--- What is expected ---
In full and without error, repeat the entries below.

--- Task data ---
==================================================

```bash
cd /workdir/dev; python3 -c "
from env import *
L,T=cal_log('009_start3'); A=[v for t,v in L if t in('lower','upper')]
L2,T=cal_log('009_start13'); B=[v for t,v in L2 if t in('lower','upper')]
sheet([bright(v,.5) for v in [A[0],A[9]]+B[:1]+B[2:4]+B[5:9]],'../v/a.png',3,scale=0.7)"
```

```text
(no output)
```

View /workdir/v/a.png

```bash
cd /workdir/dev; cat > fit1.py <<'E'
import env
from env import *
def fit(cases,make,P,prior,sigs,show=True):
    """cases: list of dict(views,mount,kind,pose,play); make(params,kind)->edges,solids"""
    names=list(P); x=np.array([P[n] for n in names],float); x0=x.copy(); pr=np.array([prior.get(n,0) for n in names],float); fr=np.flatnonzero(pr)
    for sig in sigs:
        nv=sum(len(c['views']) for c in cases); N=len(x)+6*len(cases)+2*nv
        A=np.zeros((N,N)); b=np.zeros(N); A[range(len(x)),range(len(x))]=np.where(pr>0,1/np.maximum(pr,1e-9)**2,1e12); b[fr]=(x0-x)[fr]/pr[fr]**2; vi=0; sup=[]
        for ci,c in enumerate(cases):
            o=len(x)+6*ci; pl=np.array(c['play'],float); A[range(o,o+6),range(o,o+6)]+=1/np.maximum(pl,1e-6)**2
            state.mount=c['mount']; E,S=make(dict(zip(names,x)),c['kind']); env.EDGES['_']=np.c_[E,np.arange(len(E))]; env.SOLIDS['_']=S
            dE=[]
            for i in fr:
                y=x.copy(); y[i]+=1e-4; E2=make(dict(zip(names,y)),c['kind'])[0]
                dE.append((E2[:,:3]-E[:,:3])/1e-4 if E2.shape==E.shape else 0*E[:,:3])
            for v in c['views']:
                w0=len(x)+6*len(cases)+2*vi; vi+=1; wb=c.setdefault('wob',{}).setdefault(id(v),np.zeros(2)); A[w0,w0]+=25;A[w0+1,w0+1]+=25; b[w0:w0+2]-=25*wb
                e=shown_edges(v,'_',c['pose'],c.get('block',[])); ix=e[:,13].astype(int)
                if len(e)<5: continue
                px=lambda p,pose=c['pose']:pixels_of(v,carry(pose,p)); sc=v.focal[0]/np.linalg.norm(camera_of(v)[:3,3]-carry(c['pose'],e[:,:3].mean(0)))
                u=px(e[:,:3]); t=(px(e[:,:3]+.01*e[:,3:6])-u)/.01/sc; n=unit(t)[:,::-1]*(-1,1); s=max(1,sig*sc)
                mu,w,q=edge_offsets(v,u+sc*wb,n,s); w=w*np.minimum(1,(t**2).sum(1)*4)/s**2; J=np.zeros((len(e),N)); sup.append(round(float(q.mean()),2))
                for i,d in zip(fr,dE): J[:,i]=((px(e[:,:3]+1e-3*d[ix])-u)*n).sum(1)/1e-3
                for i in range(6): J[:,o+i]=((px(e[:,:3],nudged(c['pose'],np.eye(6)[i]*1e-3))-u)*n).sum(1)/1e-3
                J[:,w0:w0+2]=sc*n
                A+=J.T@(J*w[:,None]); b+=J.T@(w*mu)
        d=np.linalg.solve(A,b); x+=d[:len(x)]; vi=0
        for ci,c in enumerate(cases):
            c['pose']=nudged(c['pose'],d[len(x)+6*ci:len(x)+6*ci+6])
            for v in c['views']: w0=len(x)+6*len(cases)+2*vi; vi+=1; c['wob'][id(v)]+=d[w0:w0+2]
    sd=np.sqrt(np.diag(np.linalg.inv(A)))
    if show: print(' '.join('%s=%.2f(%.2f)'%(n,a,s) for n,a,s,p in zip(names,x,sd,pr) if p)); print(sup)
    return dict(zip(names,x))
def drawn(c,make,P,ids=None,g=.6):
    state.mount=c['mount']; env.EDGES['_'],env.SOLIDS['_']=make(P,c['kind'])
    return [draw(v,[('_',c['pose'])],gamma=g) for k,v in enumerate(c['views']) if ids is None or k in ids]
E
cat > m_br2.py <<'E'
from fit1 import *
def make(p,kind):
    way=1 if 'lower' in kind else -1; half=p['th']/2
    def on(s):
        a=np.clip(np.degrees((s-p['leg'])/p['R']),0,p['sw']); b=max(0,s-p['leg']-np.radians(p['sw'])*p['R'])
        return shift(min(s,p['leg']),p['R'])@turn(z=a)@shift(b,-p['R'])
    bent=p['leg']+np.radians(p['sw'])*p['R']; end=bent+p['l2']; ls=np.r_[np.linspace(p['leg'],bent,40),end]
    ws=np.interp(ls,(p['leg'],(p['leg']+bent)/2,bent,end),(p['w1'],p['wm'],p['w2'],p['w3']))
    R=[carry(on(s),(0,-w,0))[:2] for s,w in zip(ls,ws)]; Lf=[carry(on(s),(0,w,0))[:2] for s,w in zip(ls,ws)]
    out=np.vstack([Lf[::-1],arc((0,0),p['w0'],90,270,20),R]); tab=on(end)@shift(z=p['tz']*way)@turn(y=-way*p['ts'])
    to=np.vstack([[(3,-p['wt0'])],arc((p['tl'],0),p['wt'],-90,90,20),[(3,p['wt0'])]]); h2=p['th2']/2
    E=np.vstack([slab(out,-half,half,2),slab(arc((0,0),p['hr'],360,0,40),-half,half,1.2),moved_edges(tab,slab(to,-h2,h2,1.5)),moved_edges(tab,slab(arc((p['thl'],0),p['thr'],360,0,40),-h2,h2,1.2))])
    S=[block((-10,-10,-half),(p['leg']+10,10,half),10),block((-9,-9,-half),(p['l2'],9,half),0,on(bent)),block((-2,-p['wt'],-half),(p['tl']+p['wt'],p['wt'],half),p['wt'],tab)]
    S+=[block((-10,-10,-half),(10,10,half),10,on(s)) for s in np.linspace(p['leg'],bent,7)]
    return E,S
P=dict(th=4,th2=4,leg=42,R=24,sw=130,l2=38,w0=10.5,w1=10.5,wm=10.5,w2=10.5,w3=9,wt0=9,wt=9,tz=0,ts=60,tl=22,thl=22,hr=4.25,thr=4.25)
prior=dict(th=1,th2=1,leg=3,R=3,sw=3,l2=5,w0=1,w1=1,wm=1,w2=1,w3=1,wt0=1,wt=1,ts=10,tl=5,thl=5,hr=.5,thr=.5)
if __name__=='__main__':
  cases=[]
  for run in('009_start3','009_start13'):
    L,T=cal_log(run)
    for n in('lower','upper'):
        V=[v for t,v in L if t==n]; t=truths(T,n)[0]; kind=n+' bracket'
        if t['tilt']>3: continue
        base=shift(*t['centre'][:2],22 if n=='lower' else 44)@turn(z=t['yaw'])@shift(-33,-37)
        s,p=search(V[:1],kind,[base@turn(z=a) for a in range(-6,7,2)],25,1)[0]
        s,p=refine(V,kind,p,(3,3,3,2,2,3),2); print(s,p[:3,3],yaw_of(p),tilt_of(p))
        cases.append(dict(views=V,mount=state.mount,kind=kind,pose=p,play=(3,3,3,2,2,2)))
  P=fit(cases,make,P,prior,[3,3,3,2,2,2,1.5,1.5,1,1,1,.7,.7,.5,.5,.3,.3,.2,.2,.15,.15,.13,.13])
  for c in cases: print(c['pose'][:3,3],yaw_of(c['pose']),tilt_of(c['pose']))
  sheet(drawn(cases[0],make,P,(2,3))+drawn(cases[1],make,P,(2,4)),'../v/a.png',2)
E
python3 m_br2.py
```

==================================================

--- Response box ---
```bash
cd /workdir/dev; python3 -c "
from env import *
L,T=cal_log('009_start3'); A=[v for t,v in L if t in('lower','upper')]
L2,T=cal_log('009_start13'); B=[v for t,v in L2 if t in('lower','upper')]
sheet([bright(v,.5) for v in [A[0],A[9]]+B[:1]+B[2:4]+B[5:9]],'../v/a.png',3,scale=0.7)"
```

```text
(no output)
```

View /workdir/v/a.png

```bash
cd /workdir/dev; cat > fit1.py <<'E'
import env
from env import *
def fit(cases,make,P,prior,sigs,show=True):
    """cases: list of dict(views,mount,kind,pose,play); make(params,kind)->edges,solids"""
    names=list(P); x=np.array([P[n] for n in names],float); x0=x.copy(); pr=np.array([prior.get(n,0) for n in names],float); fr=np.flatnonzero(pr)
    for sig in sigs:
        nv=sum(len(c['views']) for c in cases); N=len(x)+6*len(cases)+2*nv
        A=np.zeros((N,N)); b=np.zeros(N); A[range(len(x)),range(len(x))]=np.where(pr>0,1/np.maximum(pr,1e-9)**2,1e12); b[fr]=(x0-x)[fr]/pr[fr]**2; vi=0; sup=[]
        for ci,c in enumerate(cases):
            o=len(x)+6*ci; pl=np.array(c['play'],float); A[range(o,o+6),range(o,o+6)]+=1/np.maximum(pl,1e-6)**2
            state.mount=c['mount']; E,S=make(dict(zip(names,x)),c['kind']); env.EDGES['_']=np.c_[E,np.arange(len(E))]; env.SOLIDS['_']=S
            dE=[]
            for i in fr:
                y=x.copy(); y[i]+=1e-4; E2=make(dict(zip(names,y)),c['kind'])[0]
                dE.append((E2[:,:3]-E[:,:3])/1e-4 if E2.shape==E.shape else 0*E[:,:3])
            for v in c['views']:
                w0=len(x)+6*len(cases)+2*vi; vi+=1; wb=c.setdefault('wob',{}).setdefault(id(v),np.zeros(2)); A[w0,w0]+=25;A[w0+1,w0+1]+=25; b[w0:w0+2]-=25*wb
                e=shown_edges(v,'_',c['pose'],c.get('block',[])); ix=e[:,13].astype(int)
                if len(e)<5: continue
                px=lambda p,pose=c['pose']:pixels_of(v,carry(pose,p)); sc=v.focal[0]/np.linalg.norm(camera_of(v)[:3,3]-carry(c['pose'],e[:,:3].mean(0)))
                u=px(e[:,:3]); t=(px(e[:,:3]+.01*e[:,3:6])-u)/.01/sc; n=unit(t)[:,::-1]*(-1,1); s=max(1,sig*sc)
                mu,w,q=edge_offsets(v,u+sc*wb,n,s); w=w*np.minimum(1,(t**2).sum(1)*4)/s**2; J=np.zeros((len(e),N)); sup.append(round(float(q.mean()),2))
                for i,d in zip(fr,dE): J[:,i]=((px(e[:,:3]+1e-3*d[ix])-u)*n).sum(1)/1e-3
                for i in range(6): J[:,o+i]=((px(e[:,:3],nudged(c['pose'],np.eye(6)[i]*1e-3))-u)*n).sum(1)/1e-3
                J[:,w0:w0+2]=sc*n
                A+=J.T@(J*w[:,None]); b+=J.T@(w*mu)
        d=np.linalg.solve(A,b); x+=d[:len(x)]; vi=0
        for ci,c in enumerate(cases):
            c['pose']=nudged(c['pose'],d[len(x)+6*ci:len(x)+6*ci+6])
            for v in c['views']: w0=len(x)+6*len(cases)+2*vi; vi+=1; c['wob'][id(v)]+=d[w0:w0+2]
    sd=np.sqrt(np.diag(np.linalg.inv(A)))
    if show: print(' '.join('%s=%.2f(%.2f)'%(n,a,s) for n,a,s,p in zip(names,x,sd,pr) if p)); print(sup)
    return dict(zip(names,x))
def drawn(c,make,P,ids=None,g=.6):
    state.mount=c['mount']; env.EDGES['_'],env.SOLIDS['_']=make(P,c['kind'])
    return [draw(v,[('_',c['pose'])],gamma=g) for k,v in enumerate(c['views']) if ids is None or k in ids]
E
cat > m_br2.py <<'E'
from fit1 import *
def make(p,kind):
    way=1 if 'lower' in kind else -1; half=p['th']/2
    def on(s):
        a=np.clip(np.degrees((s-p['leg'])/p['R']),0,p['sw']); b=max(0,s-p['leg']-np.radians(p['sw'])*p['R'])
        return shift(min(s,p['leg']),p['R'])@turn(z=a)@shift(b,-p['R'])
    bent=p['leg']+np.radians(p['sw'])*p['R']; end=bent+p['l2']; ls=np.r_[np.linspace(p['leg'],bent,40),end]
    ws=np.interp(ls,(p['leg'],(p['leg']+bent)/2,bent,end),(p['w1'],p['wm'],p['w2'],p['w3']))
    R=[carry(on(s),(0,-w,0))[:2] for s,w in zip(ls,ws)]; Lf=[carry(on(s),(0,w,0))[:2] for s,w in zip(ls,ws)]
    out=np.vstack([Lf[::-1],arc((0,0),p['w0'],90,270,20),R]); tab=on(end)@shift(z=p['tz']*way)@turn(y=-way*p['ts'])
    to=np.vstack([[(3,-p['wt0'])],arc((p['tl'],0),p['wt'],-90,90,20),[(3,p['wt0'])]]); h2=p['th2']/2
    E=np.vstack([slab(out,-half,half,2),slab(arc((0,0),p['hr'],360,0,40),-half,half,1.2),moved_edges(tab,slab(to,-h2,h2,1.5)),moved_edges(tab,slab(arc((p['thl'],0),p['thr'],360,0,40),-h2,h2,1.2))])
    S=[block((-10,-10,-half),(p['leg']+10,10,half),10),block((-9,-9,-half),(p['l2'],9,half),0,on(bent)),block((-2,-p['wt'],-half),(p['tl']+p['wt'],p['wt'],half),p['wt'],tab)]
    S+=[block((-10,-10,-half),(10,10,half),10,on(s)) for s in np.linspace(p['leg'],bent,7)]
    return E,S
P=dict(th=4,th2=4,leg=42,R=24,sw=130,l2=38,w0=10.5,w1=10.5,wm=10.5,w2=10.5,w3=9,wt0=9,wt=9,tz=0,ts=60,tl=22,thl=22,hr=4.25,thr=4.25)
prior=dict(th=1,th2=1,leg=3,R=3,sw=3,l2=5,w0=1,w1=1,wm=1,w2=1,w3=1,wt0=1,wt=1,ts=10,tl=5,thl=5,hr=.5,thr=.5)
if __name__=='__main__':
  cases=[]
  for run in('009_start3','009_start13'):
    L,T=cal_log(run)
    for n in('lower','upper'):
        V=[v for t,v in L if t==n]; t=truths(T,n)[0]; kind=n+' bracket'
        if t['tilt']>3: continue
        base=shift(*t['centre'][:2],22 if n=='lower' else 44)@turn(z=t['yaw'])@shift(-33,-37)
        s,p=search(V[:1],kind,[base@turn(z=a) for a in range(-6,7,2)],25,1)[0]
        s,p=refine(V,kind,p,(3,3,3,2,2,3),2); print(s,p[:3,3],yaw_of(p),tilt_of(p))
        cases.append(dict(views=V,mount=state.mount,kind=kind,pose=p,play=(3,3,3,2,2,2)))
  P=fit(cases,make,P,prior,[3,3,3,2,2,2,1.5,1.5,1,1,1,.7,.7,.5,.5,.3,.3,.2,.2,.15,.15,.13,.13])
  for c in cases: print(c['pose'][:3,3],yaw_of(c['pose']),tilt_of(c['pose']))
  sheet(drawn(cases[0],make,P,(2,3))+drawn(cases[1],make,P,(2,4)),'../v/a.png',2)
E
python3 m_br2.py
```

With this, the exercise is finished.